The biggest long-duration bond ETF raked in record cash this week as a cohort of investors recalibrate bets on when the Federal Reserve will cut interest rates this year.
BlackRock Inc.’s $54 billion iShares 20+ Year Treasury Bond ETF (ticker TLT) attracted a $2.7 billion inflow on Monday, its biggest one-day haul since its 2002 inception. That brings its tally to roughly $4.4 billion for the year so far, despite racking up a nearly 3% loss.
It comes as investors begin to reshuffle their portfolios at the mid-year mark, while traders earlier this week embraced bets on 3 percentage points of cuts over the next nine months as economic growth cools.

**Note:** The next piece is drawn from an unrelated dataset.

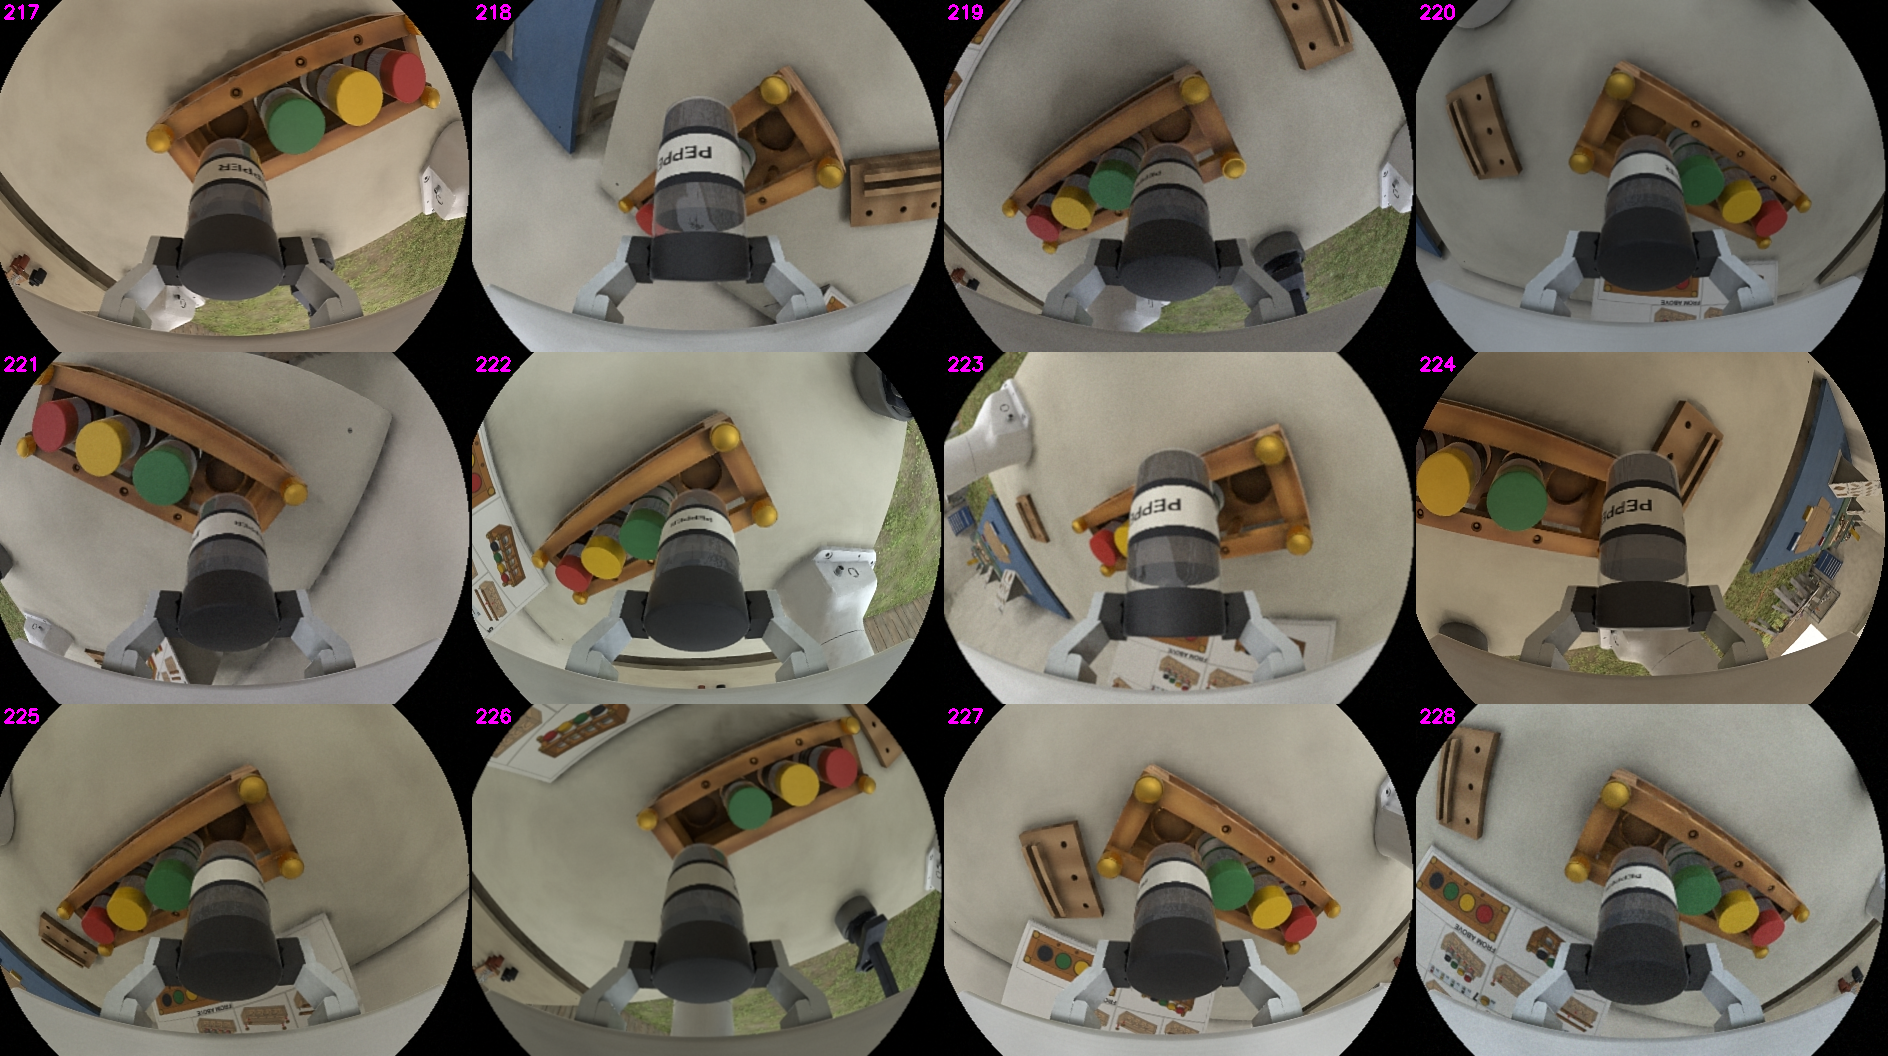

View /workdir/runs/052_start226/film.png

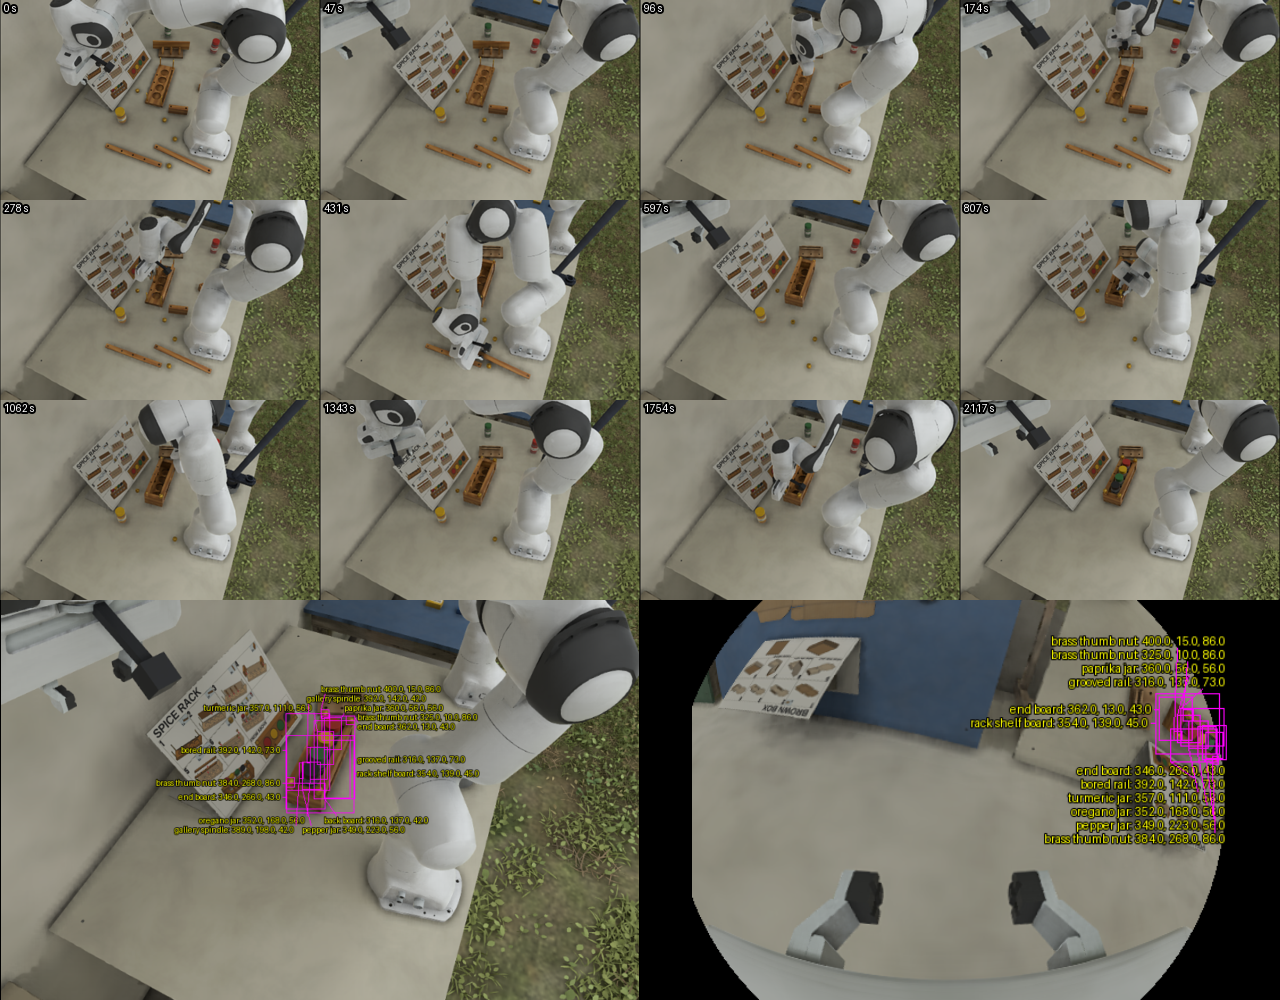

“It looks like investors are starting to fight the Fed again,” said Athanasios Psarofagis, an ETF analyst at Bloomberg Intelligence. “They’re betting on a Fed cut — you’d get a wicked price move if you’re right,” he said, adding that mid-year portfolio rebalancing also could have played a role.
Longer-dated bonds may gain as investors prepare for the central bank to cut interest rates, with many looking to havens should the economy slow down. An index tracking Treasuries on a total-return basis has gained about 1.7% so far in June, on track for its best monthly performance in 2024, and all but erased its losses for the year.
Fed officials recently forecast that they’d be reducing rates 25 basis points by the end of this year — and a total of 125 basis points by end-2025. The interest rate swap market has priced in deeper cuts, penciling in 165 basis points of easing by the end of next year.